After bidding the children goodbye, I walked up the beach to a vegetarian restaurant to watch a storm blow in thick and fierce. As I sipped, the storm swallowed the volcano I’d climbed the day before, and I realised that my trek could have been much worse.
The next day, my last on the island, I found what might be Ometepe’s greatest joy: Ojo de Agua, a natural spring about the size of an Olympic pool with a rock-and-silt floor and stone walls. At the pool’s edge, a vendor chopped the tops off coconuts and poured in rum to create a boozy, milky drink in the shell.
The pool was just cool enough to be refreshing, and the water was wonderfully bright and clear with its high mineral content and supposed healing powers. Hugged by thick, leafy trees, Ojo de Agua was a serene little oasis of splashing and relaxing worth a day unto itself. It made me wish I were spending a few more days on the island.

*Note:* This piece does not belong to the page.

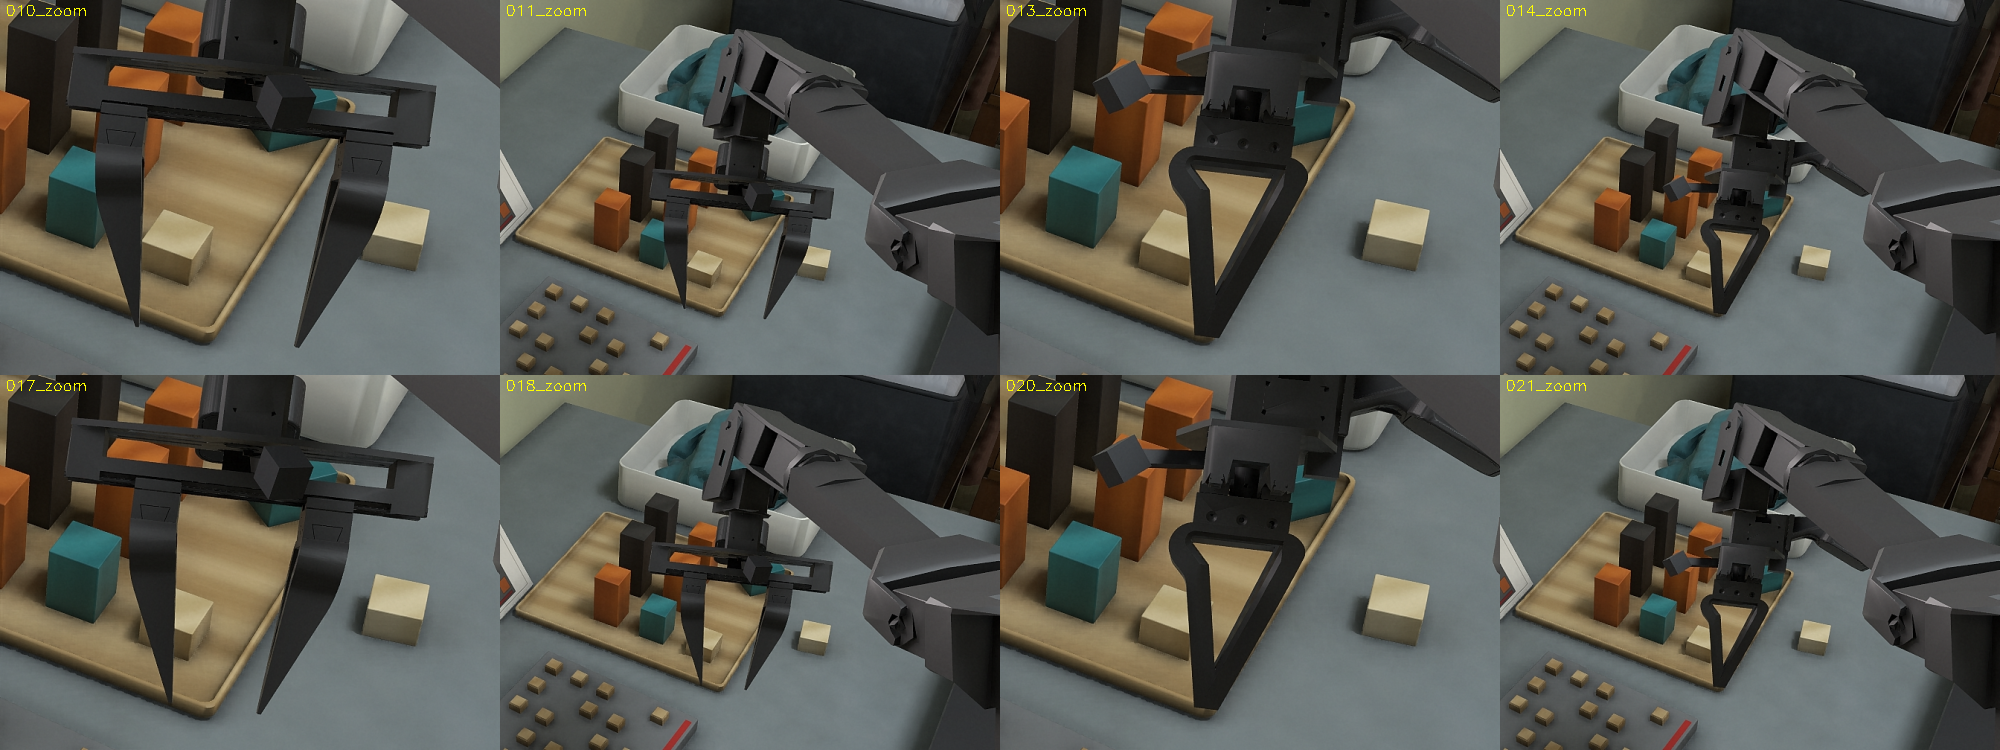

And who knows? Had I stayed, I might have attempted that other volcano, Concepcion, though it remains active. Topping out at 5,280 feet, its steep trail traverses slippery volcanic rock. The entire way, I would have been fuelled by my all-important, recently learned secret: No matter how miserable the slog, the rest of Ometepe — the hammocks, the beaches, the lake, the natural spring — awaited. — Chicago Tribune/MCT
PICTURE PERFECT: Volcan Maderas, one of two volcanoes on Ometepe, as seen from Playa Santo Domingo.